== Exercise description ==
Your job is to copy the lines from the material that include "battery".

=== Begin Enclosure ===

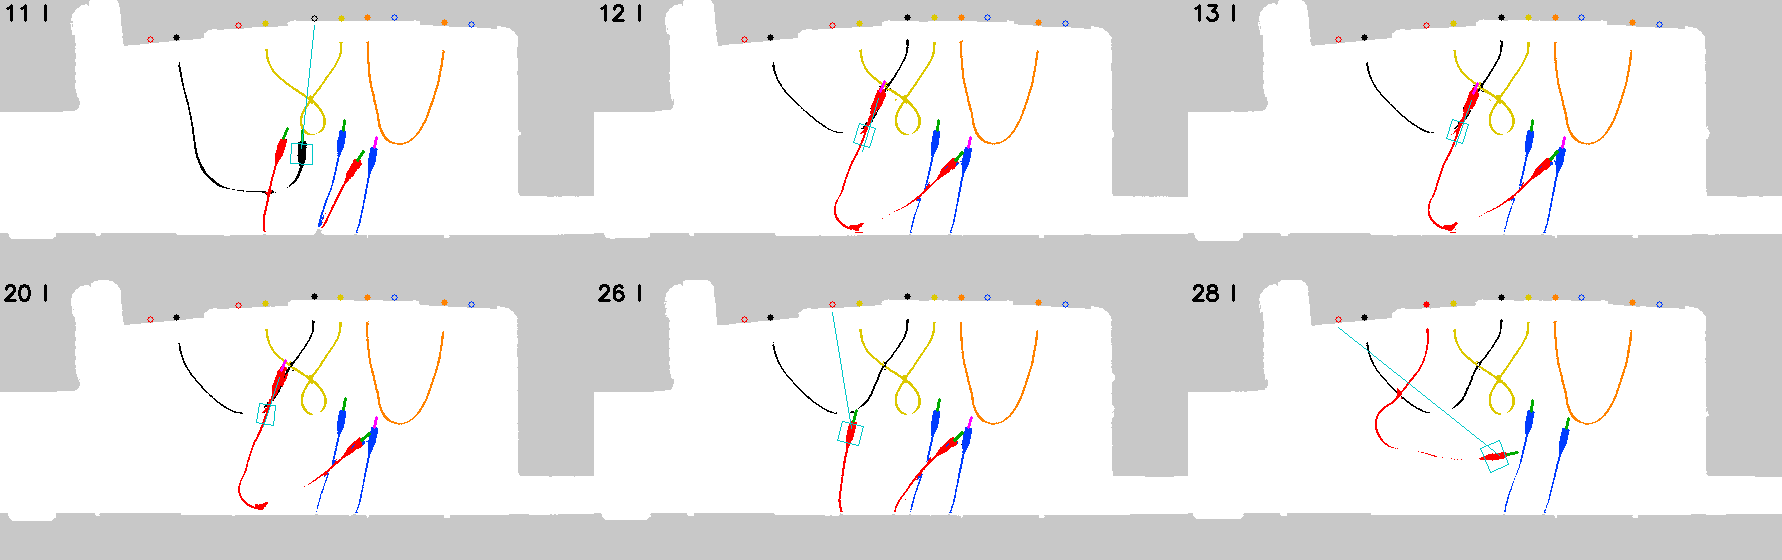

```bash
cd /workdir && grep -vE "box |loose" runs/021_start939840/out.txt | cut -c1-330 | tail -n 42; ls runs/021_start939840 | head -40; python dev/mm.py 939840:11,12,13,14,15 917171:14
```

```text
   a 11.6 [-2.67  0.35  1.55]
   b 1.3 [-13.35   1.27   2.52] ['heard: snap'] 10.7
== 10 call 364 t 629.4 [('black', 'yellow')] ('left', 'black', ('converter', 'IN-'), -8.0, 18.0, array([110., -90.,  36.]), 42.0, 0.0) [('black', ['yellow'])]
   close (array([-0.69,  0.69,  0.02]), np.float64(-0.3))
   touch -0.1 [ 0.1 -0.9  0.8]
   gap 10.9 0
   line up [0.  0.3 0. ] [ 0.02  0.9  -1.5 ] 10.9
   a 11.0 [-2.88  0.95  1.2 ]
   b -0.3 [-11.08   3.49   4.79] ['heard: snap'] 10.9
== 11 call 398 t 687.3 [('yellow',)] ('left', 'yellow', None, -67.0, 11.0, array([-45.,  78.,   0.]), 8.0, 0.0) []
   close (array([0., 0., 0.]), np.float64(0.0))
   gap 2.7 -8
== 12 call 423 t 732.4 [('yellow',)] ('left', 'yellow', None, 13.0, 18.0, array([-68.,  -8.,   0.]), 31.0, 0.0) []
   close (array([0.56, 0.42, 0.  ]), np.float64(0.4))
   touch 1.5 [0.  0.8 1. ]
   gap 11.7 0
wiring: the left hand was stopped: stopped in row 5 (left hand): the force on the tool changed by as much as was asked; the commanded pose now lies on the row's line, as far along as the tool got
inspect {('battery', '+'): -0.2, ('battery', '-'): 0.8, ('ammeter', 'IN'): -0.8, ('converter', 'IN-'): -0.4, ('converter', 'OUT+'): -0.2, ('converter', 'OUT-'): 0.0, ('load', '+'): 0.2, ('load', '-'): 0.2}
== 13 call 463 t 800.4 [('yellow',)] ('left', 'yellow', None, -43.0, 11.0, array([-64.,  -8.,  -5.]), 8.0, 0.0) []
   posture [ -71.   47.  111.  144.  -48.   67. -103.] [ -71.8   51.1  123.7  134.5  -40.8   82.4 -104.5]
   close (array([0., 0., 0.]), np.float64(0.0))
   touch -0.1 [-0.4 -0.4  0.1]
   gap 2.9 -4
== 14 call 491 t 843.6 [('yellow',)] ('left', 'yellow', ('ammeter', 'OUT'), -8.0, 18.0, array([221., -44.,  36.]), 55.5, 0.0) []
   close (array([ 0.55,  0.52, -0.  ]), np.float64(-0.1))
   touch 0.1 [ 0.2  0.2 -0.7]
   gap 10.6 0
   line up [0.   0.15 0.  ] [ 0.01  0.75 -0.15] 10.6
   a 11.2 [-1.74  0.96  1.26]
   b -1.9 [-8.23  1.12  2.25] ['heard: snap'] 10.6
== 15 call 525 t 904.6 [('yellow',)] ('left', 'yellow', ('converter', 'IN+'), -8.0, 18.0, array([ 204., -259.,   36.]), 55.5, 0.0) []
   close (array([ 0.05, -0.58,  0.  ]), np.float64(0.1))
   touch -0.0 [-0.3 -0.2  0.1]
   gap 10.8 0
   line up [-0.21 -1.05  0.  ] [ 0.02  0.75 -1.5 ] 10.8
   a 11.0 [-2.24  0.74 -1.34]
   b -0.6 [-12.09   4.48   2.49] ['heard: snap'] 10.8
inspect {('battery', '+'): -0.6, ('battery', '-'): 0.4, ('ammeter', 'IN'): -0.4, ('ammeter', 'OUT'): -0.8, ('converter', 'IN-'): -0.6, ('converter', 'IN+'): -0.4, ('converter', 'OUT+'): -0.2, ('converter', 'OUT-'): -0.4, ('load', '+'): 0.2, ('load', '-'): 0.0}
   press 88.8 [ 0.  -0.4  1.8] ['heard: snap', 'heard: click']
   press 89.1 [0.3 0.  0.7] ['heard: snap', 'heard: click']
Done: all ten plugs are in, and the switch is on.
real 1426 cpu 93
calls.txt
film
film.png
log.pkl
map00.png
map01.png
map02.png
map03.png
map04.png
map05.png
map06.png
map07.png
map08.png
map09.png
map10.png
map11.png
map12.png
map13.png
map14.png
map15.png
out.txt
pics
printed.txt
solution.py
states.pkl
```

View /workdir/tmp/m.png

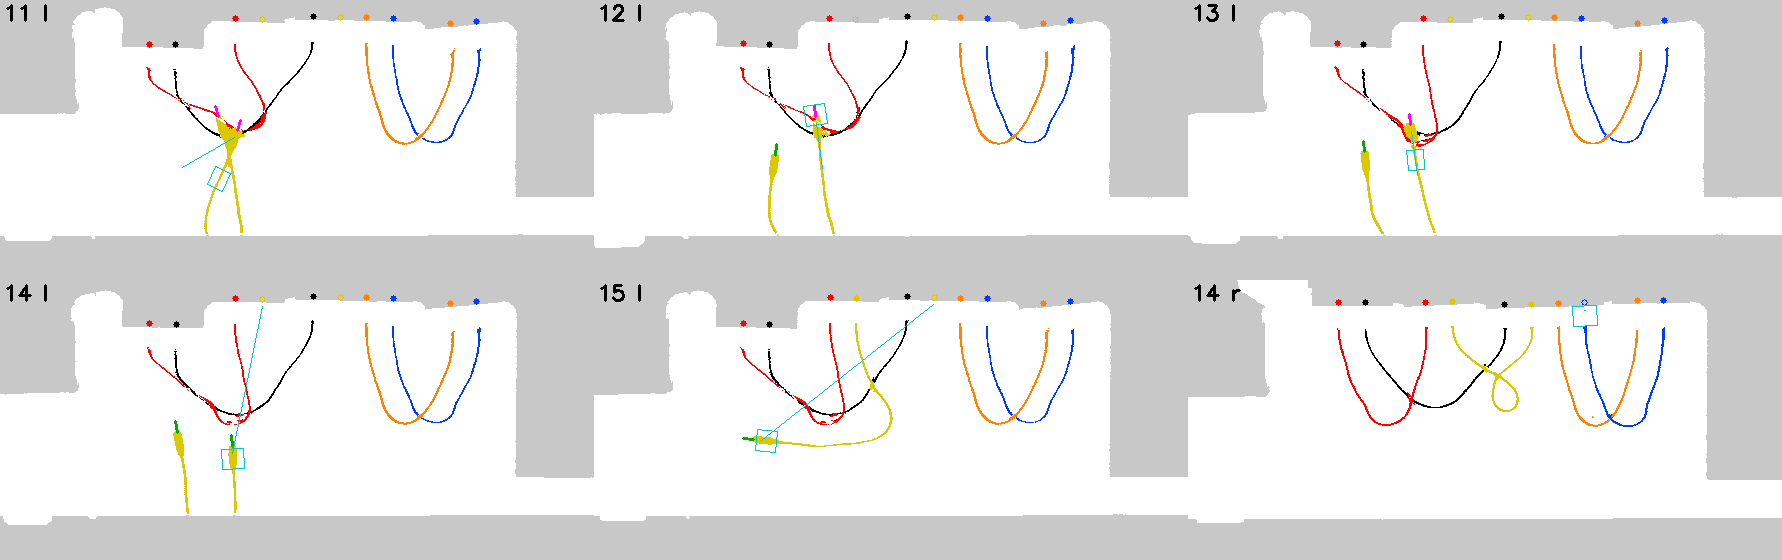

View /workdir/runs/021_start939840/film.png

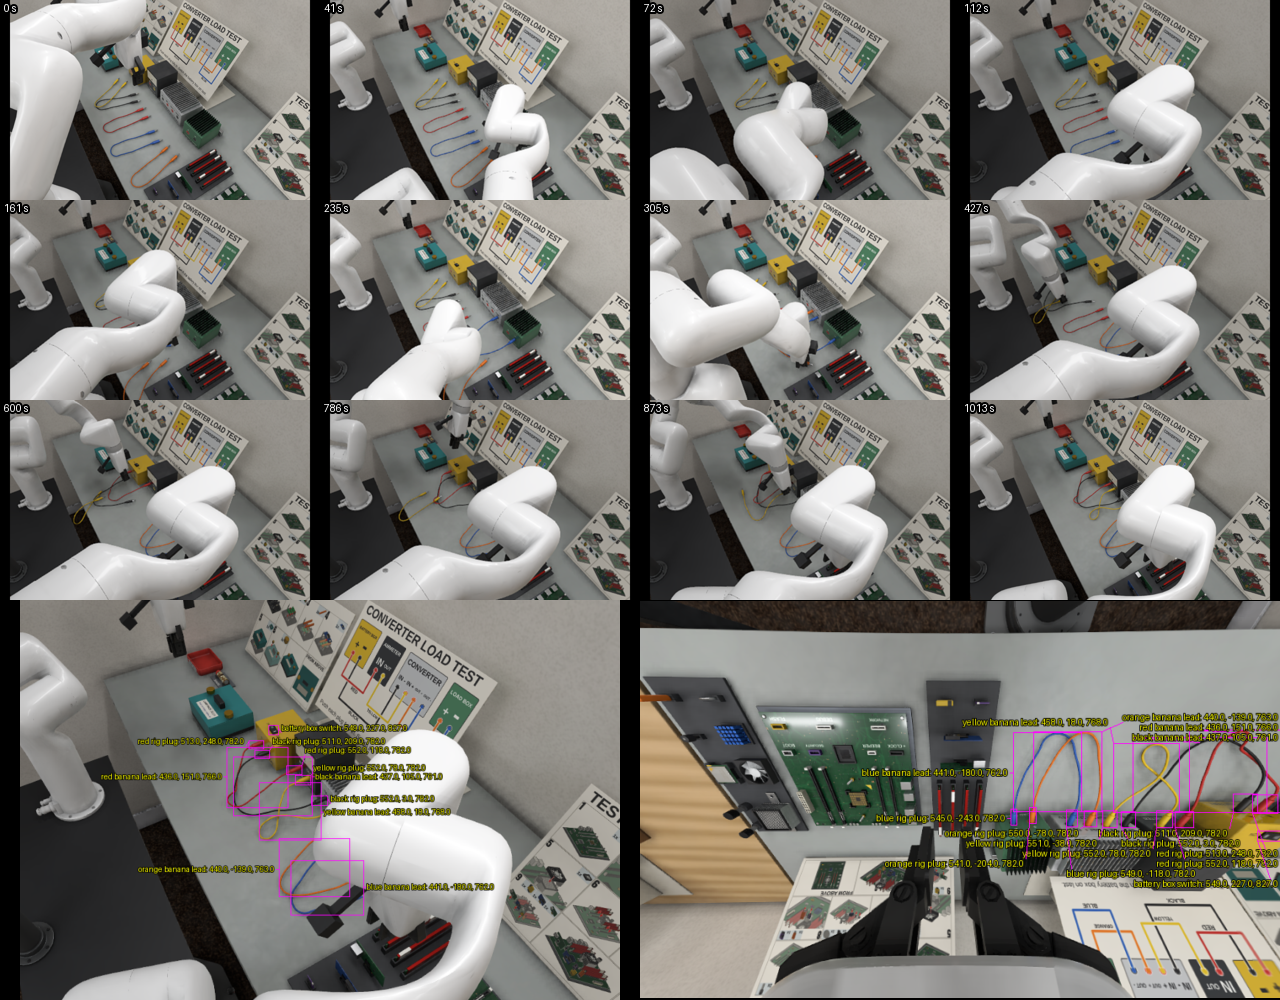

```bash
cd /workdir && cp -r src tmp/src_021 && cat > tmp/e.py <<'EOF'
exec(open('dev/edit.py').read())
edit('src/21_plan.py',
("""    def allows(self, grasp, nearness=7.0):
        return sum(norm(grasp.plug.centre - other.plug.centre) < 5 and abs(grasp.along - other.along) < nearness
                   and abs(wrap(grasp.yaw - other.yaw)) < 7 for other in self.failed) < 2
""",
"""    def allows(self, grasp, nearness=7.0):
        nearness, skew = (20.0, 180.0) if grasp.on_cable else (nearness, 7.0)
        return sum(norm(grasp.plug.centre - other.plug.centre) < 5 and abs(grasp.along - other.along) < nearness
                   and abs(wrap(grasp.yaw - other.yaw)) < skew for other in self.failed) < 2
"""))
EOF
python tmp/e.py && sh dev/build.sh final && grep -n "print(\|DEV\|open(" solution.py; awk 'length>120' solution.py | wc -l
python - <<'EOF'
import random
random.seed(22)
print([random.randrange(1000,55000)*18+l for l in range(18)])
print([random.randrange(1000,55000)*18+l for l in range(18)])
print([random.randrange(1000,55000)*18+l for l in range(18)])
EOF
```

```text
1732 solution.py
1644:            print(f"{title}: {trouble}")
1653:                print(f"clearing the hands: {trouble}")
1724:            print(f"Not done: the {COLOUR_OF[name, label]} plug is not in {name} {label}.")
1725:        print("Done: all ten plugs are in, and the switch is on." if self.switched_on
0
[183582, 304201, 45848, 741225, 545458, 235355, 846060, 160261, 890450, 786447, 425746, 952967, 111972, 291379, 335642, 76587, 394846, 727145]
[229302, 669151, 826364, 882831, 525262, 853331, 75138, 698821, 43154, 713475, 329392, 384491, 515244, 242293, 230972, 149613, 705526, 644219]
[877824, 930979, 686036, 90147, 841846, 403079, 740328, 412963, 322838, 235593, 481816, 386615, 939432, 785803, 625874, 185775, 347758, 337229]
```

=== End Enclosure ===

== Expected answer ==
inspect {('battery', '+'): -0.2, ('battery', '-'): 0.8, ('ammeter', 'IN'): -0.8, ('converter', 'IN-'): -0.4, ('converter', 'OUT+'): -0.2, ('converter', 'OUT-'): 0.0, ('load', '+'): 0.2, ('load', '-'): 0.2}
inspect {('battery', '+'): -0.6, ('battery', '-'): 0.4, ('ammeter', 'IN'): -0.4, ('ammeter', 'OUT'): -0.8, ('converter', 'IN-'): -0.6, ('converter', 'IN+'): -0.4, ('converter', 'OUT+'): -0.2, ('converter', 'OUT-'): -0.4, ('load', '+'): 0.2, ('load', '-'): 0.0}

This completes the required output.